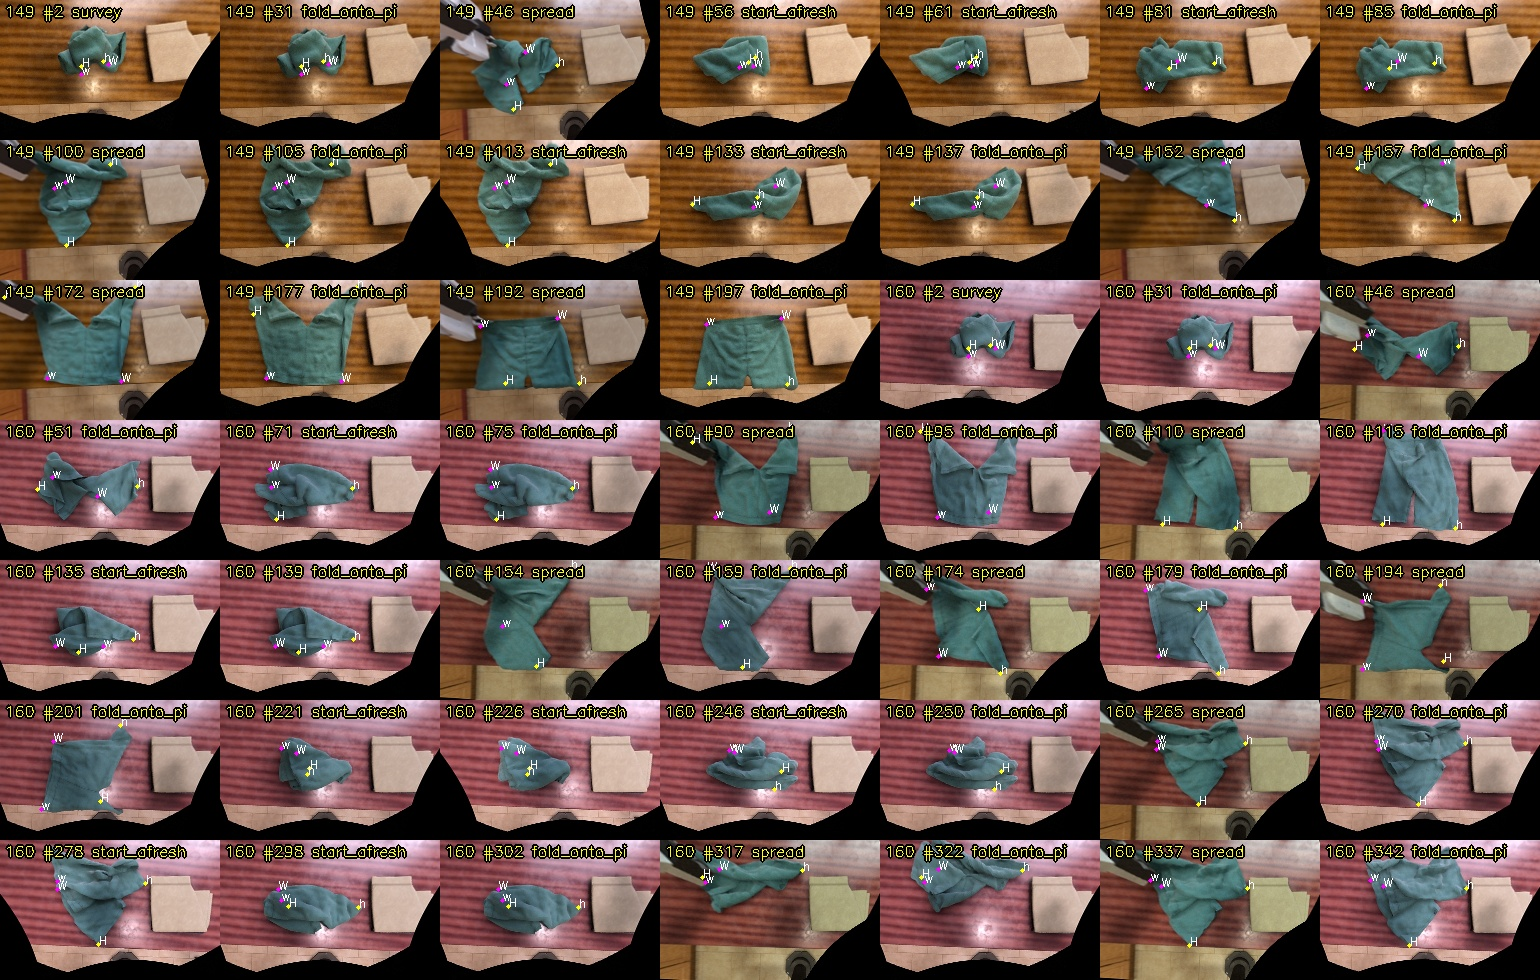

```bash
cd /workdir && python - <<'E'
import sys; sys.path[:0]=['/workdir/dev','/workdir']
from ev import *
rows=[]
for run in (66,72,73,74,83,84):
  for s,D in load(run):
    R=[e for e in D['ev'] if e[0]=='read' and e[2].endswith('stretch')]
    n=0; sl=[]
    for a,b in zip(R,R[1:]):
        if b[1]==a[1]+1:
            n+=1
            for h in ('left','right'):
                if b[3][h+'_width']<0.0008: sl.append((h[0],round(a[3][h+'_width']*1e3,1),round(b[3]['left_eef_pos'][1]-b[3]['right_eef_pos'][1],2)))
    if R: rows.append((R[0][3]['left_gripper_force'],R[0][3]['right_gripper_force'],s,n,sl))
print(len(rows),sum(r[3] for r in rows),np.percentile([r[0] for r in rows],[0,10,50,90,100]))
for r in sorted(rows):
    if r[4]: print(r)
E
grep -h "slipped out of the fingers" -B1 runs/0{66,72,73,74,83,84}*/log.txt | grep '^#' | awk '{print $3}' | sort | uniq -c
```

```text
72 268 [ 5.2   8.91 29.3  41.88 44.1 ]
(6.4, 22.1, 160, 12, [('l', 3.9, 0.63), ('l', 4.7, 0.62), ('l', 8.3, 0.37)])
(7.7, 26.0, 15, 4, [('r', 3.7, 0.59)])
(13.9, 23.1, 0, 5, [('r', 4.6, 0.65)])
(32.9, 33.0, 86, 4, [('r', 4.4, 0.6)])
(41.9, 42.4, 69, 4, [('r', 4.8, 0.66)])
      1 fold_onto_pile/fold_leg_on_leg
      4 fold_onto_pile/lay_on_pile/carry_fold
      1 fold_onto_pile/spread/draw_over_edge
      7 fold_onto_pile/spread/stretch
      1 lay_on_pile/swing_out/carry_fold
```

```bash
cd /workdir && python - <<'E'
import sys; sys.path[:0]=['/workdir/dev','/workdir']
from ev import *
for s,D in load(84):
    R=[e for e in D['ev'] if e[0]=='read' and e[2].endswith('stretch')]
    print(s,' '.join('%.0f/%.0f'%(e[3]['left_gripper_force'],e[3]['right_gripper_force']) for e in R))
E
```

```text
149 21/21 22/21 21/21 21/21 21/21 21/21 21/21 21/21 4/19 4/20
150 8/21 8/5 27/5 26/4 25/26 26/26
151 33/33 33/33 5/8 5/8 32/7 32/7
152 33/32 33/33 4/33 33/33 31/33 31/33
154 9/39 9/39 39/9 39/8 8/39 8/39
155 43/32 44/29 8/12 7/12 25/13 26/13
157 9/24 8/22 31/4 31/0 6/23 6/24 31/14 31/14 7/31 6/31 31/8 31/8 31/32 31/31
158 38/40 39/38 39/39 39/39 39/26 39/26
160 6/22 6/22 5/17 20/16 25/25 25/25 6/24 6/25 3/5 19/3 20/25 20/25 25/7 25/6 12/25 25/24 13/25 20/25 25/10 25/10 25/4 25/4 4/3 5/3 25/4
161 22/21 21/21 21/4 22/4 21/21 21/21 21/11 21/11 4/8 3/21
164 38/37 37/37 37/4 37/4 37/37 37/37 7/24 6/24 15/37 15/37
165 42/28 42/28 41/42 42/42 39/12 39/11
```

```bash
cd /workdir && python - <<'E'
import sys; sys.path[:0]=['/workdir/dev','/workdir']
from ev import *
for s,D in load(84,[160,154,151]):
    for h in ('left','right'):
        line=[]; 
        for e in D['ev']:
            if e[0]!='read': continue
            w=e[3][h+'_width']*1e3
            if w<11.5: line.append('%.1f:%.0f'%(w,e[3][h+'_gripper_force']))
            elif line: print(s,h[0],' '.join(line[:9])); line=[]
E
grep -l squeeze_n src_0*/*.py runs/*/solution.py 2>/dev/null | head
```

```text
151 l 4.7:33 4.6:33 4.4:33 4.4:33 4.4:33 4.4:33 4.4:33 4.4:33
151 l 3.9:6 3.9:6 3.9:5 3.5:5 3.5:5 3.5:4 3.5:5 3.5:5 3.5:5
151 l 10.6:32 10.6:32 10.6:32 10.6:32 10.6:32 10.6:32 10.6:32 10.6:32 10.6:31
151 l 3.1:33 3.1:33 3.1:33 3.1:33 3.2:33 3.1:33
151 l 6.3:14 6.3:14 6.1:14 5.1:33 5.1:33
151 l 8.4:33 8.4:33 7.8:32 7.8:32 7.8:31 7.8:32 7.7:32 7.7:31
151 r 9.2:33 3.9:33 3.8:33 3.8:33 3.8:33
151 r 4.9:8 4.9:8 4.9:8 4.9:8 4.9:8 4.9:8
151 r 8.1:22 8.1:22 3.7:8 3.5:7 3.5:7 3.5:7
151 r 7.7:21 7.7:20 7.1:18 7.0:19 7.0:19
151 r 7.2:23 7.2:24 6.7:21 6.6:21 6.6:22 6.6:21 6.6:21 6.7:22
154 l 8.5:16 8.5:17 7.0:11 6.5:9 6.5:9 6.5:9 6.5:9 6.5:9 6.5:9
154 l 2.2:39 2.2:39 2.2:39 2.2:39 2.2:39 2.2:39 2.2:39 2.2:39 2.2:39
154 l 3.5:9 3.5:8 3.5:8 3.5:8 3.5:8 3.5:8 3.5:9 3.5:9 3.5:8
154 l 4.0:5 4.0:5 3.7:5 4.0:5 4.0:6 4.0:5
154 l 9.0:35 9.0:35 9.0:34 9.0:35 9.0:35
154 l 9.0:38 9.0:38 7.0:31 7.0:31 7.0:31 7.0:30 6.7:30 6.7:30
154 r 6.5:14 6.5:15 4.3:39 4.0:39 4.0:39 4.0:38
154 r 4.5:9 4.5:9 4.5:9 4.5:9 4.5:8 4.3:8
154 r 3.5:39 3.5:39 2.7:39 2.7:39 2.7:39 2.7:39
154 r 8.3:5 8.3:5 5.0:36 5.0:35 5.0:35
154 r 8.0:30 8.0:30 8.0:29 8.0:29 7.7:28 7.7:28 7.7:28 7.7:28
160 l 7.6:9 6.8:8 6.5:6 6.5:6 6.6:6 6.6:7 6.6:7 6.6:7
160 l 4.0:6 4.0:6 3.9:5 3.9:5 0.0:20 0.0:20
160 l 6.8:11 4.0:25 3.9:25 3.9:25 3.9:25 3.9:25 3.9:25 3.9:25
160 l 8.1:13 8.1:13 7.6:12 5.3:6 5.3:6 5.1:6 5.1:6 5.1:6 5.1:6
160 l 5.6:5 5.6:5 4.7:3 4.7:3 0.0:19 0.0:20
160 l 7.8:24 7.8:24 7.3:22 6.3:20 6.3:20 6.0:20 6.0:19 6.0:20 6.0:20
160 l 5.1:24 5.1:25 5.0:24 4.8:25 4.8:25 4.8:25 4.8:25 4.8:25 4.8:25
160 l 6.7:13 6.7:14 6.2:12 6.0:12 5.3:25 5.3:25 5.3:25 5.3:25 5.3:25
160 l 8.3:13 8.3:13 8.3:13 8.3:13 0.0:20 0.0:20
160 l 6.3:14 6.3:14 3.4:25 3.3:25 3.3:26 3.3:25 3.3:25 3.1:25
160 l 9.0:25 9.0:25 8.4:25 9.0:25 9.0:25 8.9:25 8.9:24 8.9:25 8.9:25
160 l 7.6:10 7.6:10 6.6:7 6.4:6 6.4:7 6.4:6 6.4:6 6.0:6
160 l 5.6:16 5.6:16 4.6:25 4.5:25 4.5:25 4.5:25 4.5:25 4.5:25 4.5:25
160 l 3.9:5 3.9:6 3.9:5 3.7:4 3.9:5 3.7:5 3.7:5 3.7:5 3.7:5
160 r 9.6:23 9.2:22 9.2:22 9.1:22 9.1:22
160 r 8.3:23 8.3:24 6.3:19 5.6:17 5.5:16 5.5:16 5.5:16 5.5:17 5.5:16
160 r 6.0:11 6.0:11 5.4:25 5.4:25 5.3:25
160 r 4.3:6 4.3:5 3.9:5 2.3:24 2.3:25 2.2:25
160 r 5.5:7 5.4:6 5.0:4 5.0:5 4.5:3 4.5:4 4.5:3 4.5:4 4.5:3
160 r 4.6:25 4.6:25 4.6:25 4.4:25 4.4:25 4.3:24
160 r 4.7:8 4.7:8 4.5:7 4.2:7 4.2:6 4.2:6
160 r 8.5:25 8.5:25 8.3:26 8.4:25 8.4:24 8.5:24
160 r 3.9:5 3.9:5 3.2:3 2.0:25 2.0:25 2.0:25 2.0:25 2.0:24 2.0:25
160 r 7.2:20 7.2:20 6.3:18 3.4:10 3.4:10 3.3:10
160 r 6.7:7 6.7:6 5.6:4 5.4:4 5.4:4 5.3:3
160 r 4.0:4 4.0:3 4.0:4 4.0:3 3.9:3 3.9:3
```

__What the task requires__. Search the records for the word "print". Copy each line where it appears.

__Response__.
print(len(rows),sum(r[3] for r in rows),np.percentile([r[0] for r in rows],[0,10,50,90,100]))
    if r[4]: print(r)
grep -h "slipped out of the fingers" -B1 runs/0{66,72,73,74,83,84}*/log.txt | grep '^#' | awk '{print $3}' | sort | uniq -c
    print(s,' '.join('%.0f/%.0f'%(e[3]['left_gripper_force'],e[3]['right_gripper_force']) for e in R))
            elif line: print(s,h[0],' '.join(line[:9])); line=[]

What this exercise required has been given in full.